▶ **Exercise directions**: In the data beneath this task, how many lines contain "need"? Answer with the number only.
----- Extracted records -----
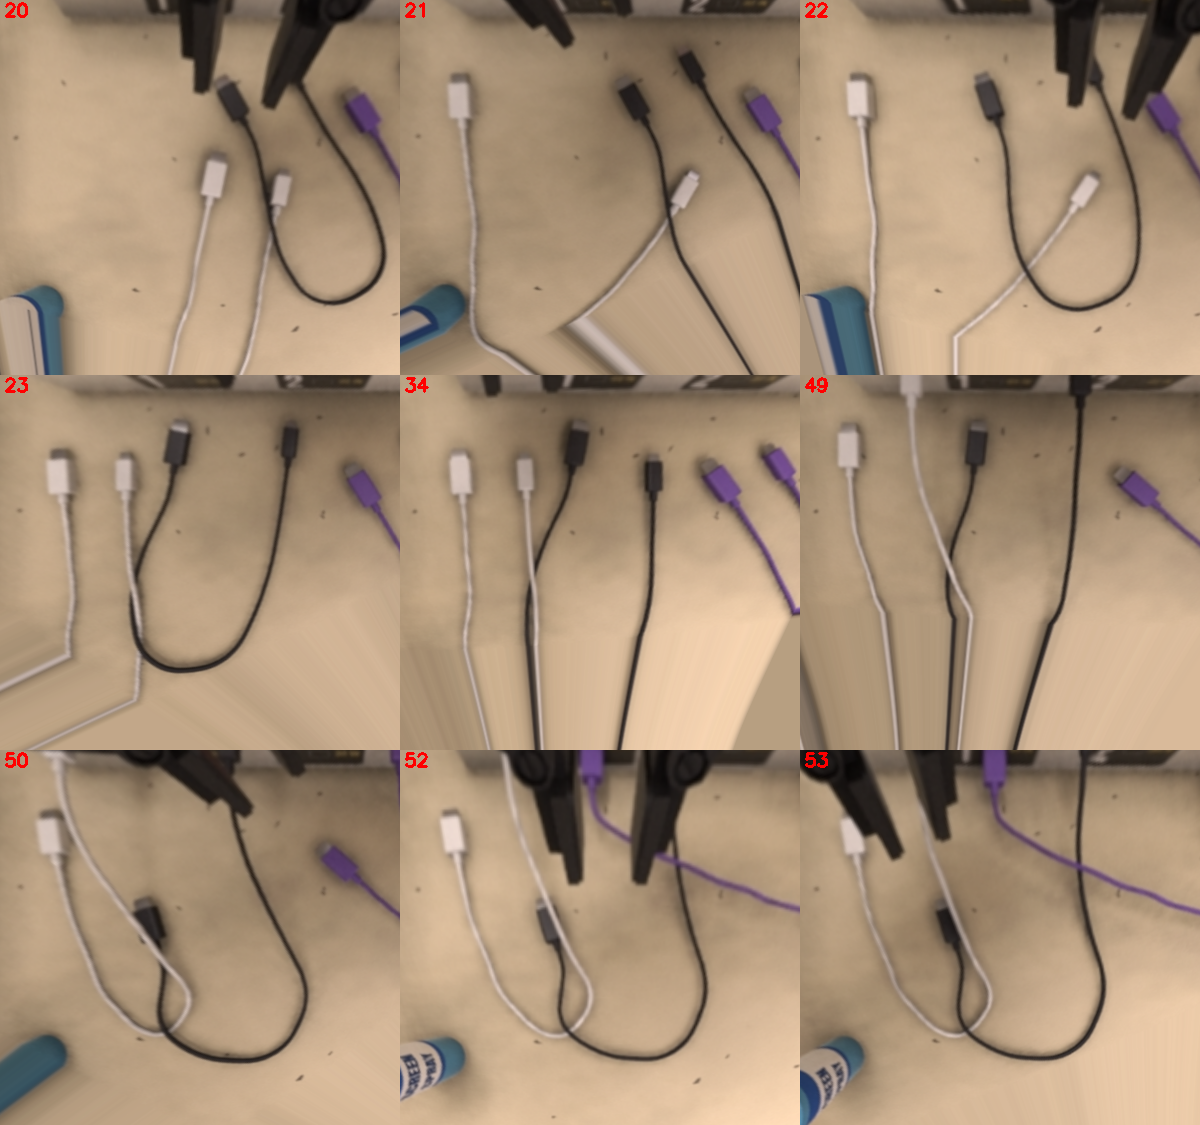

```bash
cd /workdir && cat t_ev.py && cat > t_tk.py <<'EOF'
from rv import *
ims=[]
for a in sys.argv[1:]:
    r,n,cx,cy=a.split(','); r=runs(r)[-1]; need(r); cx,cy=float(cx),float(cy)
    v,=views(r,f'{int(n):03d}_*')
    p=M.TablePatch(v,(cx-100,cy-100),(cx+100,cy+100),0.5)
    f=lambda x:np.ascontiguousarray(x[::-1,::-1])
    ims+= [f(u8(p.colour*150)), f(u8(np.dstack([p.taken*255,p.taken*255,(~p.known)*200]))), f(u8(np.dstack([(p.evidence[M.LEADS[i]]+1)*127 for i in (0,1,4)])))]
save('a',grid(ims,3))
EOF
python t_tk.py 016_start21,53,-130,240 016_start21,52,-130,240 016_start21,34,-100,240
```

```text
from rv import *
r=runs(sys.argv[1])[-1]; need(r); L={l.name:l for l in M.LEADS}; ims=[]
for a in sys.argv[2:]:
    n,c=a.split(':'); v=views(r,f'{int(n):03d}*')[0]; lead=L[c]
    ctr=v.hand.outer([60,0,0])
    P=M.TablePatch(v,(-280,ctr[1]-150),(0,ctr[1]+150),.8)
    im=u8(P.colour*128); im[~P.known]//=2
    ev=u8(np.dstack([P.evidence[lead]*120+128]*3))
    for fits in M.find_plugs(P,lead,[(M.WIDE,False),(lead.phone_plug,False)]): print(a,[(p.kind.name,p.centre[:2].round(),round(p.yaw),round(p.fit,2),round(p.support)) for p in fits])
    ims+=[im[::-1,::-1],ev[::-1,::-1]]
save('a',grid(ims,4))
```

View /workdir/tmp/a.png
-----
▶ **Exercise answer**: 2